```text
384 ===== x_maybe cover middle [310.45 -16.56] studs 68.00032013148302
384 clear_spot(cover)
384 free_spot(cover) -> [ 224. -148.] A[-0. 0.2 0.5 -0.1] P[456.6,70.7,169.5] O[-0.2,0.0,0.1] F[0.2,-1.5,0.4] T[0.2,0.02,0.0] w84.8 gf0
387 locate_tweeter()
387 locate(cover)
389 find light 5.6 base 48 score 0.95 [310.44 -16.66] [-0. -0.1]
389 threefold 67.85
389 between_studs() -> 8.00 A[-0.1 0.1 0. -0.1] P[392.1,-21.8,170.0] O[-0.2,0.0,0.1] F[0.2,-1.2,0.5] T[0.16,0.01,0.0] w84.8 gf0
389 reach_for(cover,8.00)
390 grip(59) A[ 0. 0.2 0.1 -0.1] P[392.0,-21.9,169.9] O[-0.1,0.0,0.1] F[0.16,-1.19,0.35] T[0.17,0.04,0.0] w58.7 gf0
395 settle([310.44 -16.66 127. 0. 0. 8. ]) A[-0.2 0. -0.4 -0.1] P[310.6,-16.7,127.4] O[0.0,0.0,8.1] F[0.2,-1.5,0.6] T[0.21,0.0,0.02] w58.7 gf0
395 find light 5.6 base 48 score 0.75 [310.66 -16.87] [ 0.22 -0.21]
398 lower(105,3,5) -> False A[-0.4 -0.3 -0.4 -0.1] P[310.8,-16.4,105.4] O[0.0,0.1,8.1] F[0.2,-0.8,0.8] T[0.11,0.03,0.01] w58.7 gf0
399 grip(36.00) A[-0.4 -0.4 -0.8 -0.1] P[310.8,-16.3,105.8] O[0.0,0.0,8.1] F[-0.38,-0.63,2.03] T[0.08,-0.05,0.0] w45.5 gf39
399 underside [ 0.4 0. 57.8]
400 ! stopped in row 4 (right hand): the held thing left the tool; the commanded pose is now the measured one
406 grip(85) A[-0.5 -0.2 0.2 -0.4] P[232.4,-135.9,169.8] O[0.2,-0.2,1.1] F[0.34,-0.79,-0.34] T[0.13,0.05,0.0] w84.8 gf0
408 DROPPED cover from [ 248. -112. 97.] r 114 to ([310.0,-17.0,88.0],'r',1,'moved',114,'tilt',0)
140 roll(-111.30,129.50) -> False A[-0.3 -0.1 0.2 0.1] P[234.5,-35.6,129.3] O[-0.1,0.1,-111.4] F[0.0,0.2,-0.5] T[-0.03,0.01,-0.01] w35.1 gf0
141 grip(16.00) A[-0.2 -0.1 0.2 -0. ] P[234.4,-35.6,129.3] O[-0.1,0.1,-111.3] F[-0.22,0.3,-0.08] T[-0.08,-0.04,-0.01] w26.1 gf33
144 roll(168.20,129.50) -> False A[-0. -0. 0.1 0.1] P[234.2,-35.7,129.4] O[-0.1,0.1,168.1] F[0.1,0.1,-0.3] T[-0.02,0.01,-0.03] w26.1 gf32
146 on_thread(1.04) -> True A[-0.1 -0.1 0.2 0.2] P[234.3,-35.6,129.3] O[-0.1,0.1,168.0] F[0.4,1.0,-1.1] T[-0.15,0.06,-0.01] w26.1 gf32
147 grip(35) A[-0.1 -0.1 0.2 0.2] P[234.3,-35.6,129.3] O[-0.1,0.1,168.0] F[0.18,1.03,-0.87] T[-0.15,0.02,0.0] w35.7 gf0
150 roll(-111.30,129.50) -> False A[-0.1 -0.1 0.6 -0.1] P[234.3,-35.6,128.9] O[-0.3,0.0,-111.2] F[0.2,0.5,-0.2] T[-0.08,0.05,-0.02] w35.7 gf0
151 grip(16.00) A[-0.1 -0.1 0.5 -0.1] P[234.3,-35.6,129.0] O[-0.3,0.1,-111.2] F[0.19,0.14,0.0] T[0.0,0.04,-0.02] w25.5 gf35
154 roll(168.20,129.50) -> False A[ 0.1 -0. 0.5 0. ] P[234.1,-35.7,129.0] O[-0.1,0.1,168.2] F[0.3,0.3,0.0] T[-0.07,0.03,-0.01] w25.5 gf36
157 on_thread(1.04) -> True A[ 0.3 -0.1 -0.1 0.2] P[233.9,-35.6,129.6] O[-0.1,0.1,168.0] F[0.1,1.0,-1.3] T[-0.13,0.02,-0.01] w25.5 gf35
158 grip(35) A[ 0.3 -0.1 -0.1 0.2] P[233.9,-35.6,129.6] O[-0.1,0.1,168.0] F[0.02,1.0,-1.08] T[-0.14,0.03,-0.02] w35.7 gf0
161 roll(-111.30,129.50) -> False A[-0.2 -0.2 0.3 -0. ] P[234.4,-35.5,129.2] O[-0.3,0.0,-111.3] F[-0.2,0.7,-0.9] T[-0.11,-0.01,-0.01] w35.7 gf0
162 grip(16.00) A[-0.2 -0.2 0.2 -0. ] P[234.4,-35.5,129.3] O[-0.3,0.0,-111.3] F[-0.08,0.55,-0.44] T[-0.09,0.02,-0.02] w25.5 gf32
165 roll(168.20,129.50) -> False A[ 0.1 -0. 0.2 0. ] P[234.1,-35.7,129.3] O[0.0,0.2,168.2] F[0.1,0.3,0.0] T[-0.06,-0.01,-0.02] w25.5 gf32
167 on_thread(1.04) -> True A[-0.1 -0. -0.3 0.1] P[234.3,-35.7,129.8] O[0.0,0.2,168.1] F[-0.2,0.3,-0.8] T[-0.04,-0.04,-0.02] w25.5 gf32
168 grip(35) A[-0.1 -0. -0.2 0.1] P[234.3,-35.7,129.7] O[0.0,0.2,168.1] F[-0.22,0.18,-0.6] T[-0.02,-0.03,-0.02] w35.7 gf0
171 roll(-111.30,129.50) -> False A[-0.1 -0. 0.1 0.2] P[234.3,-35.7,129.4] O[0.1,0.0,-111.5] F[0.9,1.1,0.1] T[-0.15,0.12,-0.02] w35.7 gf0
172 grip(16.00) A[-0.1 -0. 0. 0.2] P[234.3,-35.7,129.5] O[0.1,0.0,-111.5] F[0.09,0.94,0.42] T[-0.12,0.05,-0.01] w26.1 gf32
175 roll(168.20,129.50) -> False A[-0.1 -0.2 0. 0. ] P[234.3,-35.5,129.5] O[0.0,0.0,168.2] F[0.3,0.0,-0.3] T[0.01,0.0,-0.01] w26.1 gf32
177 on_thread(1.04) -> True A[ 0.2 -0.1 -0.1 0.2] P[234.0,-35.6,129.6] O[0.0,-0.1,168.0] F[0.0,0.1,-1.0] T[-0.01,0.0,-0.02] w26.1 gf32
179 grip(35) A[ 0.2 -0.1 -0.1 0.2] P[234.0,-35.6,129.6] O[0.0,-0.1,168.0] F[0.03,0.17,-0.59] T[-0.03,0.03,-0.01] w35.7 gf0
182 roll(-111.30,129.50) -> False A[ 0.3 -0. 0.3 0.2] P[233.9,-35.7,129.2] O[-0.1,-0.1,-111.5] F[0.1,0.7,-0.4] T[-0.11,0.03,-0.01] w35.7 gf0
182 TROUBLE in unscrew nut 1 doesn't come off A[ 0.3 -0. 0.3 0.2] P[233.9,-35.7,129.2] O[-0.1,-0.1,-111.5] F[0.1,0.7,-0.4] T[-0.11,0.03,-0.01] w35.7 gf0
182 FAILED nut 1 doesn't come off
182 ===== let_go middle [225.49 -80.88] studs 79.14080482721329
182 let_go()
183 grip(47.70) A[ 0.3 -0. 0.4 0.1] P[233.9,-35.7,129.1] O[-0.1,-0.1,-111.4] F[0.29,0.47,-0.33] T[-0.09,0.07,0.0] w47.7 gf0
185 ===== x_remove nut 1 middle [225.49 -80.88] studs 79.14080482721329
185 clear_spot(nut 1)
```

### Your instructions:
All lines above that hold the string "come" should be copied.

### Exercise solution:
182 TROUBLE in unscrew nut 1 doesn't come off A[ 0.3 -0. 0.3 0.2] P[233.9,-35.7,129.2] O[-0.1,-0.1,-111.5] F[0.1,0.7,-0.4] T[-0.11,0.03,-0.01] w35.7 gf0
182 FAILED nut 1 doesn't come off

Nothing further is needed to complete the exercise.